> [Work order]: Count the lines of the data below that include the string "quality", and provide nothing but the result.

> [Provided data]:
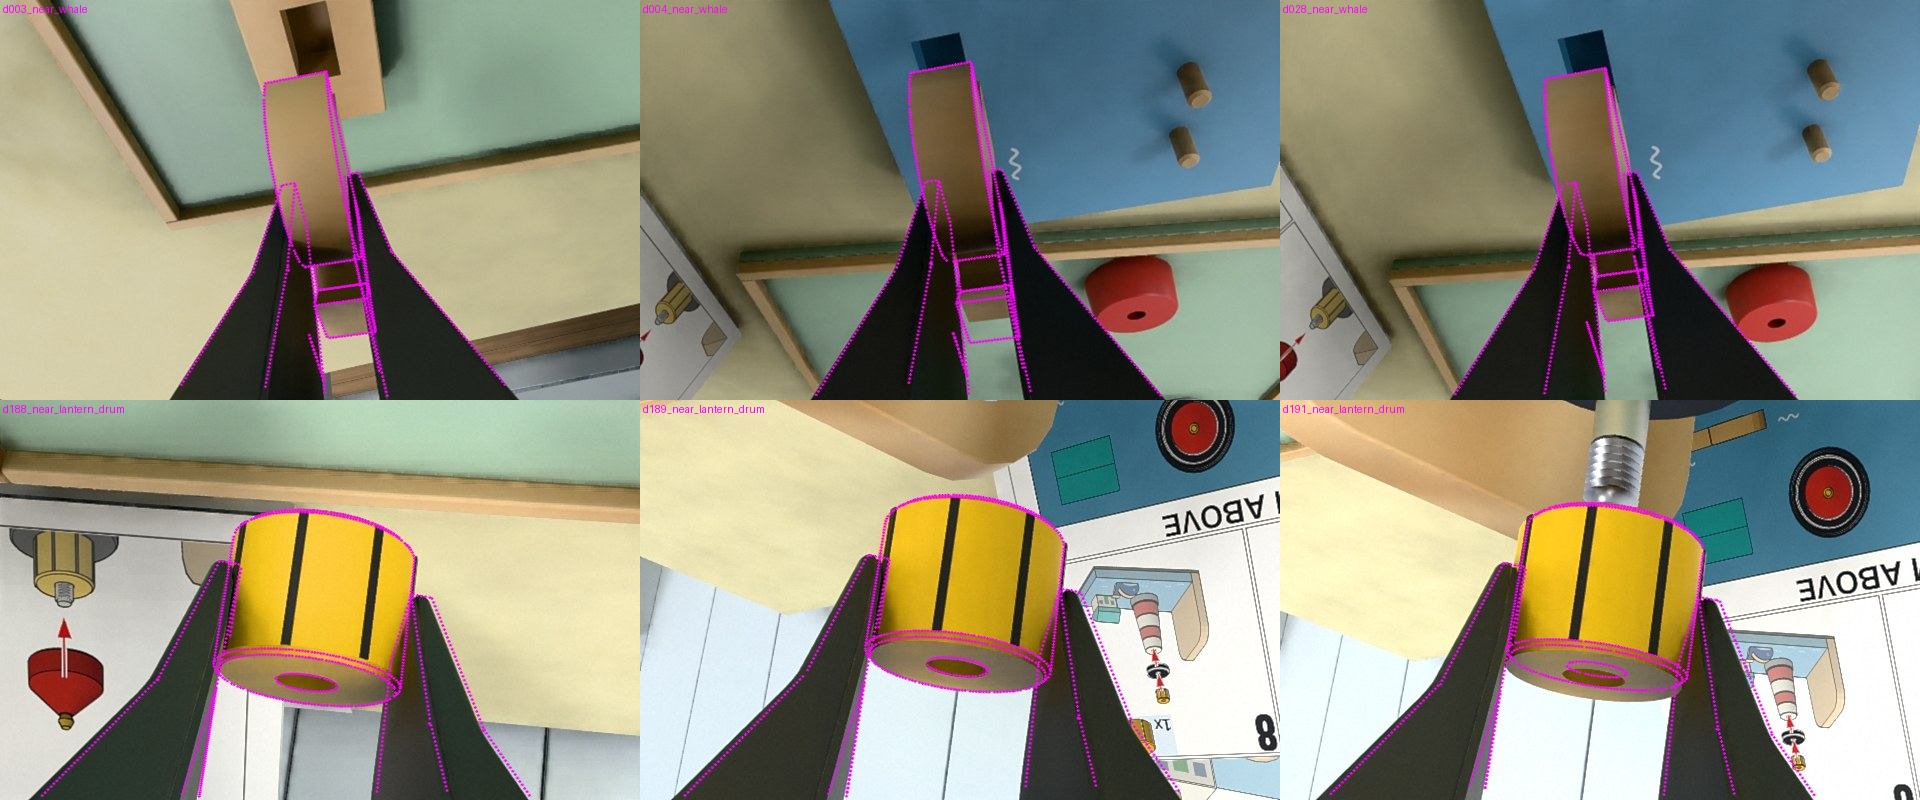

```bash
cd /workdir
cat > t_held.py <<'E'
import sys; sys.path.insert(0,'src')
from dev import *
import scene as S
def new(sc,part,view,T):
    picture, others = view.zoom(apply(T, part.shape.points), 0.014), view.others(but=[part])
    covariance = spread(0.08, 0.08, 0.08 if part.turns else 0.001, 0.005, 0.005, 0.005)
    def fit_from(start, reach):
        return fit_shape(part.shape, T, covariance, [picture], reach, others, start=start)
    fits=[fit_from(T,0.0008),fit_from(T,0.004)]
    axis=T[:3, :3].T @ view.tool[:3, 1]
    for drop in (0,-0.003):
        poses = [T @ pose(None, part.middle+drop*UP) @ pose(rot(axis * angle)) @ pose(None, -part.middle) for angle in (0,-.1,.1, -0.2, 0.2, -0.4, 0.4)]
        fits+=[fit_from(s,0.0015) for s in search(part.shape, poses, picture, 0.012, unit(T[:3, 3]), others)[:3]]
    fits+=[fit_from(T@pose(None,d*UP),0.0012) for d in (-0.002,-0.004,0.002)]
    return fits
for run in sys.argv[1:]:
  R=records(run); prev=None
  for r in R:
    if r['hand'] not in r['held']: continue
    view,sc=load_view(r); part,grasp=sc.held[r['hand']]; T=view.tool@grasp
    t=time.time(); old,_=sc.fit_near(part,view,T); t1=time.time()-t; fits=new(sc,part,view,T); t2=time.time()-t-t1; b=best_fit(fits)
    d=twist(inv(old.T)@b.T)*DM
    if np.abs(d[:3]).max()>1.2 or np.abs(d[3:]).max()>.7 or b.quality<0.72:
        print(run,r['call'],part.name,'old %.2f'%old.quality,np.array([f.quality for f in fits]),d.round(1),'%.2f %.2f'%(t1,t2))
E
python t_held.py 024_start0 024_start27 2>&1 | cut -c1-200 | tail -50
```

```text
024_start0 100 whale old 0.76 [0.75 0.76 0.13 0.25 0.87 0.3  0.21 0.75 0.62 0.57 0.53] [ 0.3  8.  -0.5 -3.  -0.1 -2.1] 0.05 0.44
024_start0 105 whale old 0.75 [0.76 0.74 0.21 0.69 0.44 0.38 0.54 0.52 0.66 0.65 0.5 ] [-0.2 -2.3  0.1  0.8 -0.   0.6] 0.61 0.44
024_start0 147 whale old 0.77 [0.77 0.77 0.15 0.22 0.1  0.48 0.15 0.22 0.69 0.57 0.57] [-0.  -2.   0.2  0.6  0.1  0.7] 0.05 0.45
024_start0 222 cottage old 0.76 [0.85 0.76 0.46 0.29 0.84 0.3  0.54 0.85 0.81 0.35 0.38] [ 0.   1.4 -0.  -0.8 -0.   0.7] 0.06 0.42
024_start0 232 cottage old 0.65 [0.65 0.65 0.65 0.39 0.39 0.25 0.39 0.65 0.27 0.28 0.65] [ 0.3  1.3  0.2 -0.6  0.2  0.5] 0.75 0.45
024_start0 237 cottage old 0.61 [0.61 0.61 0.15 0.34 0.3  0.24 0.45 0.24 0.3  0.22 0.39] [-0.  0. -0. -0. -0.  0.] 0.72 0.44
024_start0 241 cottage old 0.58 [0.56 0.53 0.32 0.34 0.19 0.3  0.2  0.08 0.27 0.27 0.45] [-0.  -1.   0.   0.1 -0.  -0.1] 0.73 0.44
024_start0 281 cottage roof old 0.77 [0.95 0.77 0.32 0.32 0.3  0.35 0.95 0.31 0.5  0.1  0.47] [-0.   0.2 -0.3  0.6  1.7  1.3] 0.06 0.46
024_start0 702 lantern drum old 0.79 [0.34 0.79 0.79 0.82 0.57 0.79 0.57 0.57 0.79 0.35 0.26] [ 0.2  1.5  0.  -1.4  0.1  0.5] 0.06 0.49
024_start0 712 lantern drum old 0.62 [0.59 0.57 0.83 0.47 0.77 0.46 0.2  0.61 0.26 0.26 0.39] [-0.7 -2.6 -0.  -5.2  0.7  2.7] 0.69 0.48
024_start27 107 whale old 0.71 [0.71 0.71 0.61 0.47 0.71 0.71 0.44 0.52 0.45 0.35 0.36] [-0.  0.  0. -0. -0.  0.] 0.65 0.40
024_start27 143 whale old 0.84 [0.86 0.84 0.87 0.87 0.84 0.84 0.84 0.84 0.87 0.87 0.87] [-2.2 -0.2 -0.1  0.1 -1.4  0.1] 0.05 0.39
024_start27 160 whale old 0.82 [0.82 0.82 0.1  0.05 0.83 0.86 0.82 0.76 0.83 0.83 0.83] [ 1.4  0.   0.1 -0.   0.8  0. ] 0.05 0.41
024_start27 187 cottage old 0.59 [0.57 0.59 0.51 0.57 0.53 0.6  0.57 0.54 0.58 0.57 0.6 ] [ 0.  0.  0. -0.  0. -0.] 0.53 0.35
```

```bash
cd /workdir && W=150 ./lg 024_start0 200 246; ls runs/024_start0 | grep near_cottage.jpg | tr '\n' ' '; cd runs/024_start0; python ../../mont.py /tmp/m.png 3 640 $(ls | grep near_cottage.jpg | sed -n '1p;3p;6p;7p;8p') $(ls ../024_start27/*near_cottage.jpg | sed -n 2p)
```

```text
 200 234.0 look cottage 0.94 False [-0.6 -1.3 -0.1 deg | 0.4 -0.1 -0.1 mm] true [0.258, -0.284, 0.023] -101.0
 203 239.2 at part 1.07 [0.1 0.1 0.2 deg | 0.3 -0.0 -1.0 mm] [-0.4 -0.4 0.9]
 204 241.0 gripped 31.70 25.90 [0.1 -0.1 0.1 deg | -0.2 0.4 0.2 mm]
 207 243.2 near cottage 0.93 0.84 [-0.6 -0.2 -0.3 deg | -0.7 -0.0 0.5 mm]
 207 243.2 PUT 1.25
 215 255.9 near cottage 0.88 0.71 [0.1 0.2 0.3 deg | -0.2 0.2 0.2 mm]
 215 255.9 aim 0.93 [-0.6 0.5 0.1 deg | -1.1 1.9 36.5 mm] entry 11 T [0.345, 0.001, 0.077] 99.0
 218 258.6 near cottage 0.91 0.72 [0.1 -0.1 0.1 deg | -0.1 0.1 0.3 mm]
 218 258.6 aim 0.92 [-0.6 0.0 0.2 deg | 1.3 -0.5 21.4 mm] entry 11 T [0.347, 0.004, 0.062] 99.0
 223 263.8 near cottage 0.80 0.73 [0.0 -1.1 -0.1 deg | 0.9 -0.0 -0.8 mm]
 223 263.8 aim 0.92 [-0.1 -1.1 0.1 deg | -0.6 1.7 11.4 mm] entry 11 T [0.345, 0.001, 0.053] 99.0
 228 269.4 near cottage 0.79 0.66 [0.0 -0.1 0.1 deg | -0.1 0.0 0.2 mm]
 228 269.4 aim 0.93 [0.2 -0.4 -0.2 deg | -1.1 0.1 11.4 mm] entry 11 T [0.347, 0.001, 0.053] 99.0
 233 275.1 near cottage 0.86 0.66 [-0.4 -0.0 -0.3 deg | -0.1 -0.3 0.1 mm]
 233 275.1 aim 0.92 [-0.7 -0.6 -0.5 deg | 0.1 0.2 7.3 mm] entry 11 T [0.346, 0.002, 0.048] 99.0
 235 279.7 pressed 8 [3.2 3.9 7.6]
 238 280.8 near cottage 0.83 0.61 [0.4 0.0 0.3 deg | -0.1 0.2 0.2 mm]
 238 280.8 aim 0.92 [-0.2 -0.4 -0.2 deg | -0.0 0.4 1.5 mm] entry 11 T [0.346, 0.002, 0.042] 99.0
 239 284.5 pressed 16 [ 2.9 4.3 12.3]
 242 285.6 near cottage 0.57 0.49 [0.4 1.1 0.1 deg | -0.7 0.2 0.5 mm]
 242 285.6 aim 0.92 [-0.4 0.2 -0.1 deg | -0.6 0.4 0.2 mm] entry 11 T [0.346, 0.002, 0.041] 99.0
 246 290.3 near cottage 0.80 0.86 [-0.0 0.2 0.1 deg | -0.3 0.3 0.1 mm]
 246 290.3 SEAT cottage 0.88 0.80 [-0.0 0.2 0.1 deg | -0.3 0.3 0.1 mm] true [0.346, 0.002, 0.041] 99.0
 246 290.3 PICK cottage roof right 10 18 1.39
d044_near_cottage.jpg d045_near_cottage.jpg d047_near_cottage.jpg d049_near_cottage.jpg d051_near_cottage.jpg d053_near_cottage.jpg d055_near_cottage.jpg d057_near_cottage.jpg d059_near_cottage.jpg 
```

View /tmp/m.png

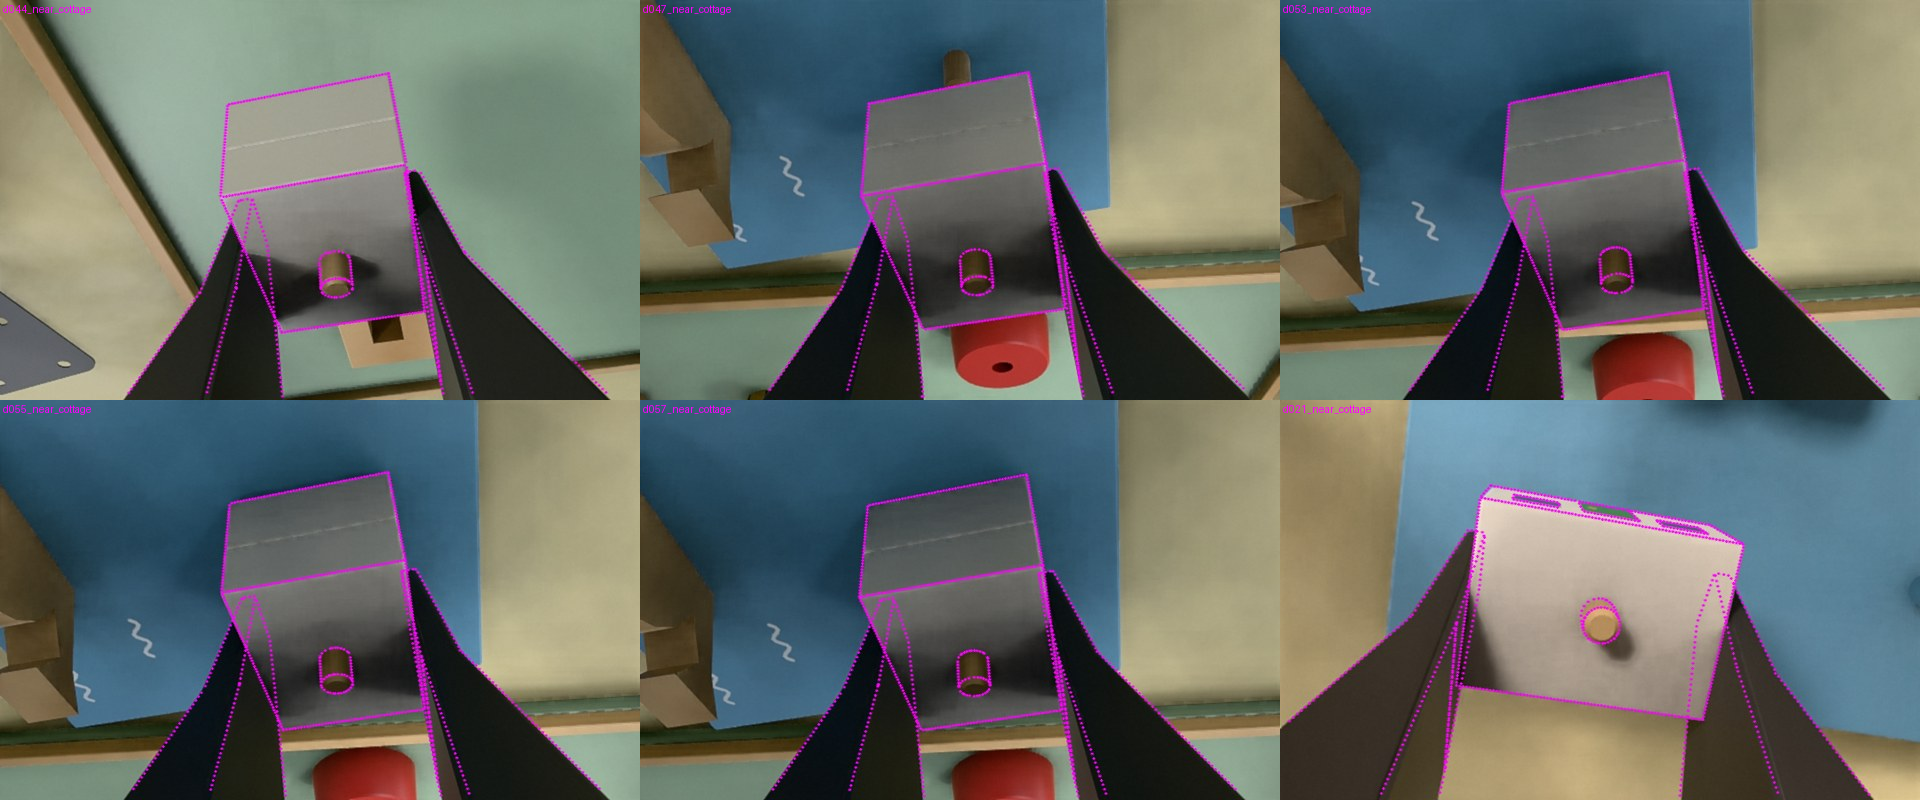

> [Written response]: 2